Brazil moves up a notch to investment grade: S&P
AFP - Wednesday, April 30 11:05 pm
NEW YORK (AFP) - Standard & Poor's Wednesday raised its rating on Brazil to investment grade for the first time, providing a major boost to the Latin American giant's ability to raise capital in global markets.
The US ratings agency said it lifted Brazil's ranking from so-called junk bond status thanks to the "maturation" of its economic policy management.
The rise will help Brazil's ability to sell its debt to institutional portfolio managers, many of whom may not invest in high-risk securities.

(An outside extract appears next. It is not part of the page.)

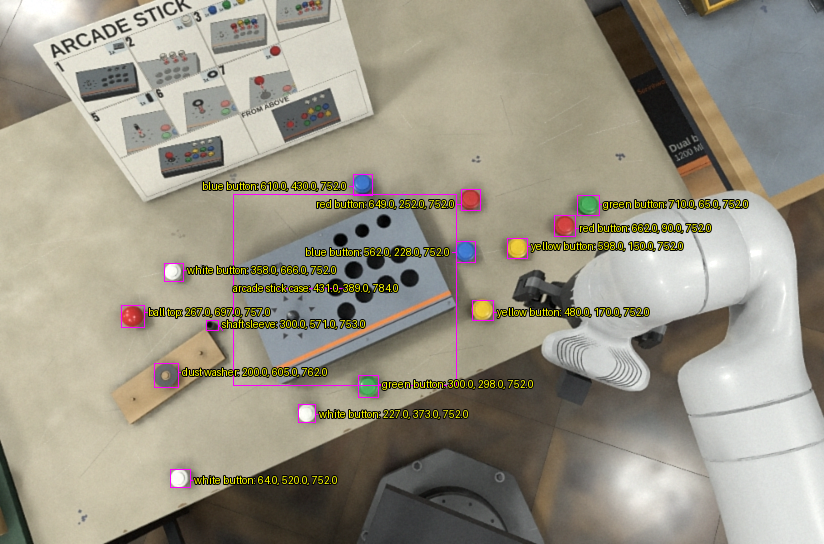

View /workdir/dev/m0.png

The sovereign debt of the Latin American powerhouse is now rated BBB-, the lowest level in its investment grade, up from BB+, S&P said in a statement.
The upgrades "reflect the maturation of Brazil's institutions and policy framework, as evidenced by the easing of fiscal and external debt burdens and improved trend growth prospects," said S&P analyst Lisa Schineller.
S&P explained that Brazil's foreign currency debt had fallen dramatically, with net debt amounting to a projected three percent of current account receipts in 2008 from in excess of 100 percent as recently as 2004.
"While some deterioration is likely as the current account slips back into deficit, we expect the rise in the external debt burden to be modest," the ratings agency said.
In late February, Brazil's central bank announced its currency reserves were more than four billion dollars above the country's public and private debt.
In 2007, Brazilian currency reserves ballooned 110 percent to 180.3 billion dollars by end-December. Debt stood at 197.7 billion dollars.
S&P said that Brazil is the 14th country whose foreign currency debt has been rated investment grade.
"Inflation has trended higher in Brazil, to 4.7 percent in March 2008, owing not only to global food and energy price pressures but also to robust domestic demand," said Schineller.
"In contrast with unchecked inflationary pressures in other lower-rated sovereigns, Brazil's central bank initiated a forward-looking tightening cycle on April 16, 2008, to ensure that the hard-won benefits associated with low inflation will be maintained," she added.
The agency concluded Brazil deserved a "stable" outlook on the long-term ratings, which means for the next three to five years, Jane Eddy, another S&P analyst, told AFP.
Eddy said the agency expected the Brazilian government would further reduce debt and weather inflationary pressures from both higher food prices and economic growth.
"We see the central bank as being able to manage it," she said in a phone interview, adding that the central bank's inflation target is 4.5 percent.
In the last decade, the Brazilian economy, the largest in South America, grew at a "fairly disappointing" pace below three percent, she said.
Brazilian gross domestic product last year grew by 5.4 percent in a broad expansion that affected all sectors, after a 3.7 percent pace in 2006, according to Brazil's official statistics agency.